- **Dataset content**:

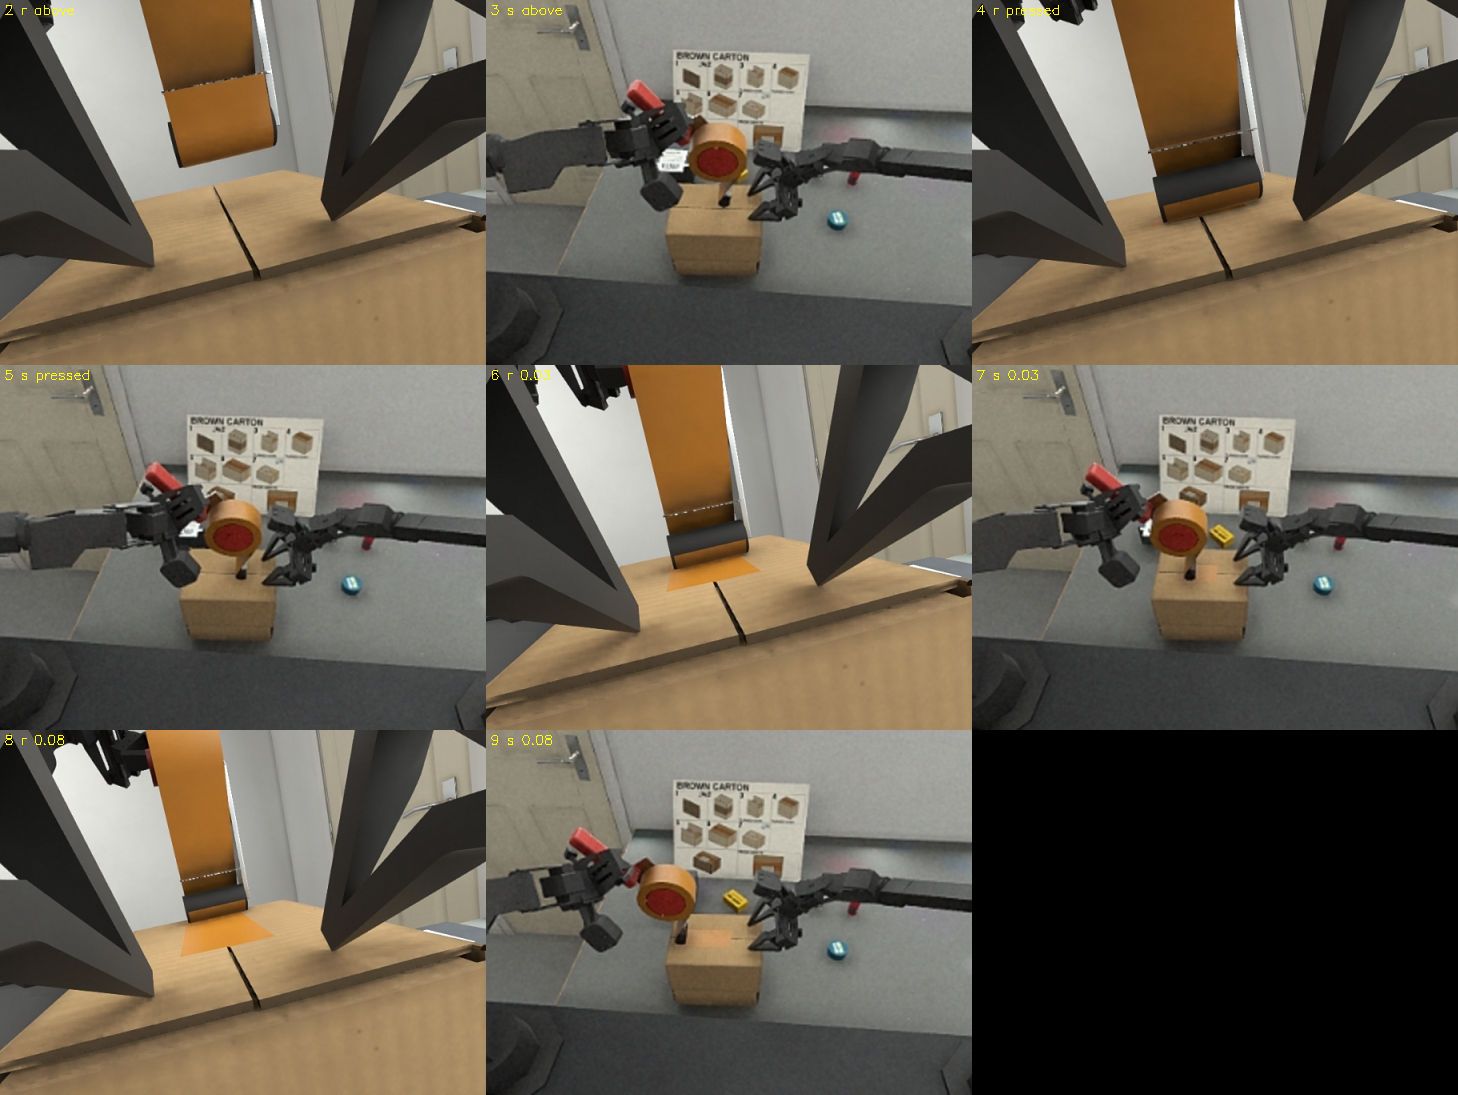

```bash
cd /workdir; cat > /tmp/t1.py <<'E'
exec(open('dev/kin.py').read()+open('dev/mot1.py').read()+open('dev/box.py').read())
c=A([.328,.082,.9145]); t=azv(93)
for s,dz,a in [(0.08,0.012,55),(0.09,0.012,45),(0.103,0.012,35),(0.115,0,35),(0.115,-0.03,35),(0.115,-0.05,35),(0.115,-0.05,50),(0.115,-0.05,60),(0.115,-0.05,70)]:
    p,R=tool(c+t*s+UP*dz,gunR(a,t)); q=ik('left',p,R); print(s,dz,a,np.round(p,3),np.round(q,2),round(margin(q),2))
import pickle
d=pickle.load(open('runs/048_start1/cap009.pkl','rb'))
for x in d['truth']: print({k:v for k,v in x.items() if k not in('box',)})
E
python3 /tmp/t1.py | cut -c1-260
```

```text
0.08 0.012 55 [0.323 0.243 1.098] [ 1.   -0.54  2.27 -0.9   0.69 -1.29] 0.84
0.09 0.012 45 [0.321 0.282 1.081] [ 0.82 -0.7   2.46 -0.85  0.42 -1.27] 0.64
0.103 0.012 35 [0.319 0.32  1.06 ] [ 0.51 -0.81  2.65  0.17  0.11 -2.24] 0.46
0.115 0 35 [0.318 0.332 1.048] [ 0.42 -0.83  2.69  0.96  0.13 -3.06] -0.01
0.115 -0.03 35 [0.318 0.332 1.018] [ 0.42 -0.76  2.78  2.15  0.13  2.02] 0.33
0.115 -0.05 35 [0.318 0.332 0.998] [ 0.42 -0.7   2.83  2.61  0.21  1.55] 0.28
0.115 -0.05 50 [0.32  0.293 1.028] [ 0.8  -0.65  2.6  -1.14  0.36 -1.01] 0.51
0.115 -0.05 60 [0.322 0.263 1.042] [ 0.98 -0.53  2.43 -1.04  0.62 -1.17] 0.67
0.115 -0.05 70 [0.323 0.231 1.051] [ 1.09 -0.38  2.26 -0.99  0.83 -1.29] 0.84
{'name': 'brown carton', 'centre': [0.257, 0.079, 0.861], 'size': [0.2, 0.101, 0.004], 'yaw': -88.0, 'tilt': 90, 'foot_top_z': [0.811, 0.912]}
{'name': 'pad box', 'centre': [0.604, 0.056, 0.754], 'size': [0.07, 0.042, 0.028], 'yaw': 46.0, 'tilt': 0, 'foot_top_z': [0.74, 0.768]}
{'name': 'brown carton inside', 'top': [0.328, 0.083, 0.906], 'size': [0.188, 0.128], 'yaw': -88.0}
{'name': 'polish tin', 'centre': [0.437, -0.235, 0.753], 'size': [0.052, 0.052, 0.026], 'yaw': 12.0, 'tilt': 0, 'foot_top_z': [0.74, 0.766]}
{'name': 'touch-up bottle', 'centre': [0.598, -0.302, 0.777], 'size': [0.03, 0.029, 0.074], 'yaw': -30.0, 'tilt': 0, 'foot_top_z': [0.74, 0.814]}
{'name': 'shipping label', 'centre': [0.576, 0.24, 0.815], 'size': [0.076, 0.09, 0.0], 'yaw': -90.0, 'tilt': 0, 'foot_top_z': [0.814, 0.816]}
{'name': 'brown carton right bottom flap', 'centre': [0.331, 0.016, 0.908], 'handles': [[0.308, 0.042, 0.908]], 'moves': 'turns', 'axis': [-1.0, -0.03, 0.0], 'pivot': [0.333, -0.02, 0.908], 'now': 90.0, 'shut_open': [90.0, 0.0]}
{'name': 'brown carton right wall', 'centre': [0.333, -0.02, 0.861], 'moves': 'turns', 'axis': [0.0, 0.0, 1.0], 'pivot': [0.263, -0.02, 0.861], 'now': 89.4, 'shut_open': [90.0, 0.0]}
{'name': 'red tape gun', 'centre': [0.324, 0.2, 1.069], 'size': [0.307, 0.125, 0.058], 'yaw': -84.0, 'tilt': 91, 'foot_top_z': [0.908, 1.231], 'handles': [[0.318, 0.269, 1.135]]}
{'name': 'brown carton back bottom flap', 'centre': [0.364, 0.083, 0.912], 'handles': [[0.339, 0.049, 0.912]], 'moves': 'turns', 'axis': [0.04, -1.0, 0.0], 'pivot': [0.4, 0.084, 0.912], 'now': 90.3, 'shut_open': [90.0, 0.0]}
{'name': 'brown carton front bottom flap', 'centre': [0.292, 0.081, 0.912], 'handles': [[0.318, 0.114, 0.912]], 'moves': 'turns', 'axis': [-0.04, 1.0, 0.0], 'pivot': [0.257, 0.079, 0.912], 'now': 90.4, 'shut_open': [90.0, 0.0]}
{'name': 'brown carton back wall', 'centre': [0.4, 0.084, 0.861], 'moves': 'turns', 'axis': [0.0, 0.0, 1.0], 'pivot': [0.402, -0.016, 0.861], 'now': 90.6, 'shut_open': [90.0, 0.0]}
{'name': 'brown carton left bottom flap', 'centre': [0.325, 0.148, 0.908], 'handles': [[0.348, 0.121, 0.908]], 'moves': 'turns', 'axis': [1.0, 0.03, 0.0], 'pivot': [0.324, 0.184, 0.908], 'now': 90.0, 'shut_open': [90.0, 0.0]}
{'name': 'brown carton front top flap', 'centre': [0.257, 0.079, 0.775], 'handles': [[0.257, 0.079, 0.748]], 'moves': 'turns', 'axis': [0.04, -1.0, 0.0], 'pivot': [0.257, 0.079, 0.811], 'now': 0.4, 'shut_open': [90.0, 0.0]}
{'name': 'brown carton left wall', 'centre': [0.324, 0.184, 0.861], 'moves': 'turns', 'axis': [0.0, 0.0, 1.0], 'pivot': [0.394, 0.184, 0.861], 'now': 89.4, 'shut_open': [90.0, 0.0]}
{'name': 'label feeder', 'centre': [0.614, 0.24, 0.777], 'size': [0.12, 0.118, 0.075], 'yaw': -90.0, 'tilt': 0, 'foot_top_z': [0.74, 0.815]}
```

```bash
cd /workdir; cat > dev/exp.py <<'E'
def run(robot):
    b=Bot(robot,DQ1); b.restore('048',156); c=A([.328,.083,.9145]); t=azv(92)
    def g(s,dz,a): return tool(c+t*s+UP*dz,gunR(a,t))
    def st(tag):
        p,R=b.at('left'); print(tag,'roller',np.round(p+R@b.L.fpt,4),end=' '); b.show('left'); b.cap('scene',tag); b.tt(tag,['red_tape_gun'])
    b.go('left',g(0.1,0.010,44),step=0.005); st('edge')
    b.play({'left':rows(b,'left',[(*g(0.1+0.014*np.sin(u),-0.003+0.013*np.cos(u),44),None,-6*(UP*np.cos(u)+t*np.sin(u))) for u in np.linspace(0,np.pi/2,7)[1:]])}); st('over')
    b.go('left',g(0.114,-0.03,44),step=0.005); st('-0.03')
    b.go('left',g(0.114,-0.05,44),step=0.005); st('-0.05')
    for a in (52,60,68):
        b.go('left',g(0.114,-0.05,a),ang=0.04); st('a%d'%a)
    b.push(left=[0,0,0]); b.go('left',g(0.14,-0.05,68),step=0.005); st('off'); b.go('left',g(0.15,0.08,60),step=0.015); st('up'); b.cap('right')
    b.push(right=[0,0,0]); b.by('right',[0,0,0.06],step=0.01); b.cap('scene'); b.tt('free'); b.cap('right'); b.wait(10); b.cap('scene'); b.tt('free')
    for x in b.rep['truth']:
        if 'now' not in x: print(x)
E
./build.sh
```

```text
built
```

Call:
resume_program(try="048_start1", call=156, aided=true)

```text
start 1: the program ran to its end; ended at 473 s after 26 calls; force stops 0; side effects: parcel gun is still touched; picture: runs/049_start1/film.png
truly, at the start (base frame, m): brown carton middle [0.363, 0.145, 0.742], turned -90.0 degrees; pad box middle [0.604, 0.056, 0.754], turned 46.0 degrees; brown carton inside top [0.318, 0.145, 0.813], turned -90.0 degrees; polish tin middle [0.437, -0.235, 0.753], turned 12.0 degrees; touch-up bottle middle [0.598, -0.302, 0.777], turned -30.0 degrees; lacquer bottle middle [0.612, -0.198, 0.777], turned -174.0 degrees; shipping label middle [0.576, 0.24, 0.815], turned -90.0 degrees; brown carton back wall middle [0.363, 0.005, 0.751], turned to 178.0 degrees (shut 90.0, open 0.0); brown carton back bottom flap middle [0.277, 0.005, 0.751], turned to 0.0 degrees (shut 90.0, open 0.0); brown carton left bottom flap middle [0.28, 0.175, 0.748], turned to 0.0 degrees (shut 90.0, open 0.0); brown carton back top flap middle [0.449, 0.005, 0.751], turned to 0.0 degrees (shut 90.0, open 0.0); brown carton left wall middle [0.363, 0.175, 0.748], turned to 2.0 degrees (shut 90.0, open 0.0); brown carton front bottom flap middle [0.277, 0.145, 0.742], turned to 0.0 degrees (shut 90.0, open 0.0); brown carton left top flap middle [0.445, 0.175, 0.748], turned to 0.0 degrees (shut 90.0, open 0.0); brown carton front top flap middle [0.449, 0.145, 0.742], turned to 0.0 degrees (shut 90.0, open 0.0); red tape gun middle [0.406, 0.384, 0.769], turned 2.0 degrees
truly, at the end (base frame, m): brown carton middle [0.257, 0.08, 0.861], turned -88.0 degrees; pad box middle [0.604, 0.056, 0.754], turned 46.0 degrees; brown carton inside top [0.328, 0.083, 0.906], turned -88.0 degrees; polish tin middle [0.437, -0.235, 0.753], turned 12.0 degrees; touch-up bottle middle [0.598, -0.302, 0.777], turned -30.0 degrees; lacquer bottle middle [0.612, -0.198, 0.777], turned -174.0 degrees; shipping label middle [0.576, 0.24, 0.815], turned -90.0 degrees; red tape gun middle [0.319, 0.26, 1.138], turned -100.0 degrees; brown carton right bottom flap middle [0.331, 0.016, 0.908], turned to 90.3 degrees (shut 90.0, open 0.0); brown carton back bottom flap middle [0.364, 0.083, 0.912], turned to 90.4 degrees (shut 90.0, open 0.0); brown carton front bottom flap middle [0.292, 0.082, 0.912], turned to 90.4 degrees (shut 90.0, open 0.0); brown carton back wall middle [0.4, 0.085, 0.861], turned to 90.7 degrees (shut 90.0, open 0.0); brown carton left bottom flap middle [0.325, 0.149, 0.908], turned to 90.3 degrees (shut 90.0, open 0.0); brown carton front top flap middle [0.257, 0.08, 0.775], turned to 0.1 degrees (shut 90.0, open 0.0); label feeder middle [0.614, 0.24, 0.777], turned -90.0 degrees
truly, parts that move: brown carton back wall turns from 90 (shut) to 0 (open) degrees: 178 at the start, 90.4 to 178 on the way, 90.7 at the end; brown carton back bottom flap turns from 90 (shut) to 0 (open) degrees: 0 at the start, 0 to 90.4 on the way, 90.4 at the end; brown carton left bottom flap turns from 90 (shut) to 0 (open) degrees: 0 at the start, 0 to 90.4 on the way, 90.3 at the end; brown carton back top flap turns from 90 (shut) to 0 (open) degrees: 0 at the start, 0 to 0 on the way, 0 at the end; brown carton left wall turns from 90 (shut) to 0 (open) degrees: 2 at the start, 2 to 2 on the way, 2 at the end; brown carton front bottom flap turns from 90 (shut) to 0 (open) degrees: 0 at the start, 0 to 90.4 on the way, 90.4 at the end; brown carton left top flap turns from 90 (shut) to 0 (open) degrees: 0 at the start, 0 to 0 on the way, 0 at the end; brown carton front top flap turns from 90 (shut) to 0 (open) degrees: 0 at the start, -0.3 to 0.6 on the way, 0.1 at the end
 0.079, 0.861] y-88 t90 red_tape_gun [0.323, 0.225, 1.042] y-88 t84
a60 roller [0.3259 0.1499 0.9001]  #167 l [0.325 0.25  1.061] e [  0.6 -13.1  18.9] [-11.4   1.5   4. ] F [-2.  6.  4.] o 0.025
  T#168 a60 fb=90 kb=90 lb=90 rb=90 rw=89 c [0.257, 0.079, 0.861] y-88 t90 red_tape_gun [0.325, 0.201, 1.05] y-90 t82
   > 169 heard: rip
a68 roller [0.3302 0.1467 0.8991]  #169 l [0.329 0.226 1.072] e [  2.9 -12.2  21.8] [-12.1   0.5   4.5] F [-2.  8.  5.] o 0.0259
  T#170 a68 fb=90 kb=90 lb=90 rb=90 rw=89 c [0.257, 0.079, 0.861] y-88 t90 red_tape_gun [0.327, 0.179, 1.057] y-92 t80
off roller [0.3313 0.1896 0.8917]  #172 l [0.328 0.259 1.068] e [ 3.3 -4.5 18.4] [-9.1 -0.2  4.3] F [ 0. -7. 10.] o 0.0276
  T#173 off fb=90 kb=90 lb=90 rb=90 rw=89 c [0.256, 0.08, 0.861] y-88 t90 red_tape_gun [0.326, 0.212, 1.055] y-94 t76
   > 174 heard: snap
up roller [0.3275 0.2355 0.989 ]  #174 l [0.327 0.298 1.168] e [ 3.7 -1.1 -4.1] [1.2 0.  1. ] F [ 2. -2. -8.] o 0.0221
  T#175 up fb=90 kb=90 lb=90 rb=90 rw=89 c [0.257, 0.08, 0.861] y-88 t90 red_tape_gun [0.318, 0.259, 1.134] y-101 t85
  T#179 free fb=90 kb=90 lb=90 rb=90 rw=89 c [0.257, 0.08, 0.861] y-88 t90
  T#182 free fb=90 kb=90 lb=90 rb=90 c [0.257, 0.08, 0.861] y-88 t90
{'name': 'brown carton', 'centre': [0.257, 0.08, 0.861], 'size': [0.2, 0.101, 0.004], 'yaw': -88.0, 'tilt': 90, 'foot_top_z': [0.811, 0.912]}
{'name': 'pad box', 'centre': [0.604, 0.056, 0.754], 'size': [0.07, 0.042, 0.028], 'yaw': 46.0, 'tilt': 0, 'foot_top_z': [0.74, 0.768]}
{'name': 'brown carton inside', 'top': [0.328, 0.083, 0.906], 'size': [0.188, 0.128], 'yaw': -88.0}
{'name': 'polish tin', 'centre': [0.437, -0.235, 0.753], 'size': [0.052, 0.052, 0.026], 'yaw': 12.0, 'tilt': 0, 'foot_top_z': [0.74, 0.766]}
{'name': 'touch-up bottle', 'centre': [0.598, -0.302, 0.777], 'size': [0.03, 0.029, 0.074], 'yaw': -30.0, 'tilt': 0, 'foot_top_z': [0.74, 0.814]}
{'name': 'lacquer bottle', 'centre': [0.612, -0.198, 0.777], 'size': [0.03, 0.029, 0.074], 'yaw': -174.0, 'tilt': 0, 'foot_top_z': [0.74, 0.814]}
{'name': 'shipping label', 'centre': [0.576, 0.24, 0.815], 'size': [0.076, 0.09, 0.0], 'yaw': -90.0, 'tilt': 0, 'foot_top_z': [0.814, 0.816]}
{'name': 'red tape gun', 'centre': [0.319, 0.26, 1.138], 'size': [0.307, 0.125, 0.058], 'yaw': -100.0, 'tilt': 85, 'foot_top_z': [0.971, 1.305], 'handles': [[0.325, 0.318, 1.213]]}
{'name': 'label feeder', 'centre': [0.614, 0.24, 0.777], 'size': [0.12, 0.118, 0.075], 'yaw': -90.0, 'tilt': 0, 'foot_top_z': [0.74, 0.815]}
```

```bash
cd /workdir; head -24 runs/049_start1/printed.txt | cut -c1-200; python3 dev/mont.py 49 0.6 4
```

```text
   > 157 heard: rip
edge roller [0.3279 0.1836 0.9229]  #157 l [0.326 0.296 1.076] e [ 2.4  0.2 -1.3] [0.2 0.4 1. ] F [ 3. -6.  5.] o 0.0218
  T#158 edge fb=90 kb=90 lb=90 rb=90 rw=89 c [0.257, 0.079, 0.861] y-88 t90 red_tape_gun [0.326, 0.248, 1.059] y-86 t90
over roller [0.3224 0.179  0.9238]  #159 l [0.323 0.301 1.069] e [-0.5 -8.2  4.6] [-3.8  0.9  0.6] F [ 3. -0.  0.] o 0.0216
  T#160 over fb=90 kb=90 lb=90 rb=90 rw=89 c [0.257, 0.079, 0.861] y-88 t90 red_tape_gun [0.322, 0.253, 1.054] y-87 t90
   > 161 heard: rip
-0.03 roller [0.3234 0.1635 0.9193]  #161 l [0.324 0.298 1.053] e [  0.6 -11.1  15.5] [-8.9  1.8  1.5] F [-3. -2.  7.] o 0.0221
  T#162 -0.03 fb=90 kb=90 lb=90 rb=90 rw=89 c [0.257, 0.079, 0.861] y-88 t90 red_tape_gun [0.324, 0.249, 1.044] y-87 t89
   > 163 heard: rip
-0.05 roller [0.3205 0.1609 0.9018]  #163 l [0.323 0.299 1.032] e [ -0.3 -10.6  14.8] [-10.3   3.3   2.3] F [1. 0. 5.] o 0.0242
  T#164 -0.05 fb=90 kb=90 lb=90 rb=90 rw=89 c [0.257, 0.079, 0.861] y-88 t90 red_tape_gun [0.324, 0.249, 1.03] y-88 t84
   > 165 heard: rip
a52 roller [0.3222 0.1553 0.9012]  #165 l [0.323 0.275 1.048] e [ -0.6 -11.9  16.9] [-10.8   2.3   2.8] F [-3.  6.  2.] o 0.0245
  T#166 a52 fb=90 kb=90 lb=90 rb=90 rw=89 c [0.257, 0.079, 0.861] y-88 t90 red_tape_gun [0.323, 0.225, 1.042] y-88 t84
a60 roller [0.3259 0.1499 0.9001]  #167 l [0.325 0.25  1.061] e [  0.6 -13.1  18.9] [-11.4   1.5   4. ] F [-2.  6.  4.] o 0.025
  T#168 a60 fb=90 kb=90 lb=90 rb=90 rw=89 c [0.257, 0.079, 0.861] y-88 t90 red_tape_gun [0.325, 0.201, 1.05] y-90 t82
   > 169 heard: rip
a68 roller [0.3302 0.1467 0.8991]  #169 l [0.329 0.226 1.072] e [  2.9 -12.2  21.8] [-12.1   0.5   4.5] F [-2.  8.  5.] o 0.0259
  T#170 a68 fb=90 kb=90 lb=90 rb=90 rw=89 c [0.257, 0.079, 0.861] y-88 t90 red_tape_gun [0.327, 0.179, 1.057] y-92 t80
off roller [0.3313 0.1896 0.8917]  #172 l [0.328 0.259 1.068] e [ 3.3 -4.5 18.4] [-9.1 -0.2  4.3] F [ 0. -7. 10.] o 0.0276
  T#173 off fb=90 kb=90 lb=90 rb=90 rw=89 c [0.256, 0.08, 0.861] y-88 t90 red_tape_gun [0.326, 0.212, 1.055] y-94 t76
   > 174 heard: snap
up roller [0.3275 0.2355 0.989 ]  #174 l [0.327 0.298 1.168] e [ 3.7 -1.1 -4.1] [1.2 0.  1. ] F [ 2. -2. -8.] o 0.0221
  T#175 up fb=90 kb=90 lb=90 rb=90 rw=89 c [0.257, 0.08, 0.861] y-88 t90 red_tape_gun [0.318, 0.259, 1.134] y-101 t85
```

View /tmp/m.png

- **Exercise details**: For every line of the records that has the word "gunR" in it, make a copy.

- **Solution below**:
    p,R=tool(c+t*s+UP*dz,gunR(a,t)); q=ik('left',p,R); print(s,dz,a,np.round(p,3),np.round(q,2),round(margin(q),2))
    def g(s,dz,a): return tool(c+t*s+UP*dz,gunR(a,t))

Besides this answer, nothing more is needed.